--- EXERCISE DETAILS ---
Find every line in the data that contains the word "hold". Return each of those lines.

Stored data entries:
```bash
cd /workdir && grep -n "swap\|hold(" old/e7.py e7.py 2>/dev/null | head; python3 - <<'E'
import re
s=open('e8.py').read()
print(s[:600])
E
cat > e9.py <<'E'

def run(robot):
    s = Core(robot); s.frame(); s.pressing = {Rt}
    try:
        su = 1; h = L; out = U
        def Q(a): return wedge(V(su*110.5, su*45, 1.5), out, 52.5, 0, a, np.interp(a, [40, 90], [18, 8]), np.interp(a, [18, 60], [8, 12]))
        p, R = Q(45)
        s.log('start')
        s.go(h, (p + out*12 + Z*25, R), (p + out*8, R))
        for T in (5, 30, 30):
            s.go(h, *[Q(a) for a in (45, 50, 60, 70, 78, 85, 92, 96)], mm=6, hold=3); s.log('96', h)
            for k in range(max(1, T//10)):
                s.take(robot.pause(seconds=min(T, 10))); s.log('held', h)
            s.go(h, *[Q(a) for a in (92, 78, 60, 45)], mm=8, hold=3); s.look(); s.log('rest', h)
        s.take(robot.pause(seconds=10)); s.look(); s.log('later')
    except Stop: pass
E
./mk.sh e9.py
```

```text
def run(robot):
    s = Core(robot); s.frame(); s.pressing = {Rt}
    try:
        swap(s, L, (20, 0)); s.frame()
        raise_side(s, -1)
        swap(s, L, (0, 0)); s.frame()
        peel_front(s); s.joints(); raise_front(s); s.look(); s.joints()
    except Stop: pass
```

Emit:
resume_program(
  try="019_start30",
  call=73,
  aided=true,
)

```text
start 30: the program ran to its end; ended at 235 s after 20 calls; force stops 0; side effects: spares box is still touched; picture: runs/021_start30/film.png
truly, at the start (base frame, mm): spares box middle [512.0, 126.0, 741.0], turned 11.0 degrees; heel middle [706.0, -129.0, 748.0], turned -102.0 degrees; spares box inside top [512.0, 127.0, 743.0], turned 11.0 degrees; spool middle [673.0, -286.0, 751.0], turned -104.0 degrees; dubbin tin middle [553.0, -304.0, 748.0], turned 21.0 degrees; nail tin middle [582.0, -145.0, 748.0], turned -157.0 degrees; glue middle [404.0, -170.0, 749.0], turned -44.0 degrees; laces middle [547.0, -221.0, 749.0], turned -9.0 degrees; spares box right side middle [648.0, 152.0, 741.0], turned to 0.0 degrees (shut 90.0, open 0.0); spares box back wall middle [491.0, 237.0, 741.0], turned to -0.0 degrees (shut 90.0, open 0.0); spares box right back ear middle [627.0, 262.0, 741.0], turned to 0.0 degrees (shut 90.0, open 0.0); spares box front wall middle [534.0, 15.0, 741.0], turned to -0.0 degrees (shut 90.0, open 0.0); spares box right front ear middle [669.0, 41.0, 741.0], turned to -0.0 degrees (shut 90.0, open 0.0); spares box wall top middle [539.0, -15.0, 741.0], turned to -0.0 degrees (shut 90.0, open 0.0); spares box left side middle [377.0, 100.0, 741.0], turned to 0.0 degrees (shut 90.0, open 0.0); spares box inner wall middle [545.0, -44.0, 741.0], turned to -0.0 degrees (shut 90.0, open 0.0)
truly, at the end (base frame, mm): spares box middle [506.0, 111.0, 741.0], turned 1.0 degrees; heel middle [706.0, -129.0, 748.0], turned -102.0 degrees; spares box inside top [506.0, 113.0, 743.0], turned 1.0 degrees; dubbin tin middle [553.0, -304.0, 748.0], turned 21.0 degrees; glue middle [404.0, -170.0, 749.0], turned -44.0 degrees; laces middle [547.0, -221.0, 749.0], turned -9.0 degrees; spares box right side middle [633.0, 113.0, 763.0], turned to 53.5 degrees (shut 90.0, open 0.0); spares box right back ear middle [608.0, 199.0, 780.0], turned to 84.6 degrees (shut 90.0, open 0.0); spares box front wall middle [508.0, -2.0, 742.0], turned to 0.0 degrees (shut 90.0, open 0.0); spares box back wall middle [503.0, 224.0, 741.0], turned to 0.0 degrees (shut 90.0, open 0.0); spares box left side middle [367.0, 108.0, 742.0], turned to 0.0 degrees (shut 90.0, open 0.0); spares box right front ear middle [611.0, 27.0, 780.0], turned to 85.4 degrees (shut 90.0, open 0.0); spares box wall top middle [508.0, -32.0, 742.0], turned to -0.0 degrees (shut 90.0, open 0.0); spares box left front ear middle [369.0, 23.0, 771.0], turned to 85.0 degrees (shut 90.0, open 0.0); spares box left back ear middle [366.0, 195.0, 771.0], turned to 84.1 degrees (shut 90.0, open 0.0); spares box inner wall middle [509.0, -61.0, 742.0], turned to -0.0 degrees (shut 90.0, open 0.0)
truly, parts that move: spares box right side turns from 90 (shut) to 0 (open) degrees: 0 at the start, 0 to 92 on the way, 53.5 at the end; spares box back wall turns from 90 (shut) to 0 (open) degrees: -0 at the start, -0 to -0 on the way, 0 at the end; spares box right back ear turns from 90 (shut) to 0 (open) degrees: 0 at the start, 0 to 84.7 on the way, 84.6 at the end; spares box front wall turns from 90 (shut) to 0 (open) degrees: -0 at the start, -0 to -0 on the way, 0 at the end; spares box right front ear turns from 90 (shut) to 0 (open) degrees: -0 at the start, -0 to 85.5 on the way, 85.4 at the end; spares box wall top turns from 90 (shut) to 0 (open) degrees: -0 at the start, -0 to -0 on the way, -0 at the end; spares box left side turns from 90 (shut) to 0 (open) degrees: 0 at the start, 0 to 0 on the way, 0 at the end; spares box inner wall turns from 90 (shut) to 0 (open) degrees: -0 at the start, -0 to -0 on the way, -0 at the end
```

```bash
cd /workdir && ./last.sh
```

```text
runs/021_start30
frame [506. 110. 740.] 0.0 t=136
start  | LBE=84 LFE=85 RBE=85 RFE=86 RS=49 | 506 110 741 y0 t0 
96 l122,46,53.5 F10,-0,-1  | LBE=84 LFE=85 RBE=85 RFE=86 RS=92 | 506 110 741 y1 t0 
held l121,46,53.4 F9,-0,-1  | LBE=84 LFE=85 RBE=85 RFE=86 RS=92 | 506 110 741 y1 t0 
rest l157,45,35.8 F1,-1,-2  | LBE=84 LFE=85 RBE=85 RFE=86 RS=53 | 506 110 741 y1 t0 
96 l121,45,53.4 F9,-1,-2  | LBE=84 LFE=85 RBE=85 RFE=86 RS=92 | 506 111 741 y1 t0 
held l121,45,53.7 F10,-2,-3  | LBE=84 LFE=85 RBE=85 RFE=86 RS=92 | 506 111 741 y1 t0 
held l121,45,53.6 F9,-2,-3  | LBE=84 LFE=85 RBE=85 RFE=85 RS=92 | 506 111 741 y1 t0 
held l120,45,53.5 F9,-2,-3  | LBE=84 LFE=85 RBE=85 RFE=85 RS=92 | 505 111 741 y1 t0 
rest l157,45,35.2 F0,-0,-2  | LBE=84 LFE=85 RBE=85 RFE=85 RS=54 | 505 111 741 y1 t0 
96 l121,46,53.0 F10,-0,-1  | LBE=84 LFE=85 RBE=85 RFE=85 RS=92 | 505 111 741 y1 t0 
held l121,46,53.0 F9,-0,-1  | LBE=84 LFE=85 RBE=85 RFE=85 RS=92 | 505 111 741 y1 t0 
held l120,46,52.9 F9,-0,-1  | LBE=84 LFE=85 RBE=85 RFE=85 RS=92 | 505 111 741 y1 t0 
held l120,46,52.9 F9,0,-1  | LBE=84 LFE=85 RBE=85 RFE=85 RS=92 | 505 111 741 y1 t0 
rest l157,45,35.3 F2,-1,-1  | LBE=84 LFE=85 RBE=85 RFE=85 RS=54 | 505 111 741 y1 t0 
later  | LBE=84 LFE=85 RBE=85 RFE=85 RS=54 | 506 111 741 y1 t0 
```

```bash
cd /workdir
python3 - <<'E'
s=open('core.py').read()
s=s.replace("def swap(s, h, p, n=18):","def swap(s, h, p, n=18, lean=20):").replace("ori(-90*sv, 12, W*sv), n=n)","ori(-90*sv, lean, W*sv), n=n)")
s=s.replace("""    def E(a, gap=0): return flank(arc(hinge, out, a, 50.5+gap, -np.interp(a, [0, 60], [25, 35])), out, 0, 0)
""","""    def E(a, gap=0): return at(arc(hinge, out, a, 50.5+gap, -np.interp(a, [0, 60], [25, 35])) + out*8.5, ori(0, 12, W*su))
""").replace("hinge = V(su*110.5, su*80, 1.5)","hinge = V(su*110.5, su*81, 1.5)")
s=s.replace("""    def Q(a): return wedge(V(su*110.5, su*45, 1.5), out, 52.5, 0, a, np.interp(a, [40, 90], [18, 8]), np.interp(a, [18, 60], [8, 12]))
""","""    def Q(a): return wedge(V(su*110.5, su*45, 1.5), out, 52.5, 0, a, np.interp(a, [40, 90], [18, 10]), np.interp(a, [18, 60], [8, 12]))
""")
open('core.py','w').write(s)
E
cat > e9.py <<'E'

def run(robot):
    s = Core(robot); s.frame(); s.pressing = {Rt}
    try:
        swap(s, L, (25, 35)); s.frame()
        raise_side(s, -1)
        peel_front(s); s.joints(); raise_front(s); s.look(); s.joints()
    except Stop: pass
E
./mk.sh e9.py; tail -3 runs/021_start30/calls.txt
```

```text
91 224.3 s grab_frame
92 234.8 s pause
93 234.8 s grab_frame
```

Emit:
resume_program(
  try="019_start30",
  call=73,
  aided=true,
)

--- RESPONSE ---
cd /workdir && grep -n "swap\|hold(" old/e7.py e7.py 2>/dev/null | head; python3 - <<'E'
            s.go(h, *[Q(a) for a in (45, 50, 60, 70, 78, 85, 92, 96)], mm=6, hold=3); s.log('96', h)
            s.go(h, *[Q(a) for a in (92, 78, 60, 45)], mm=8, hold=3); s.look(); s.log('rest', h)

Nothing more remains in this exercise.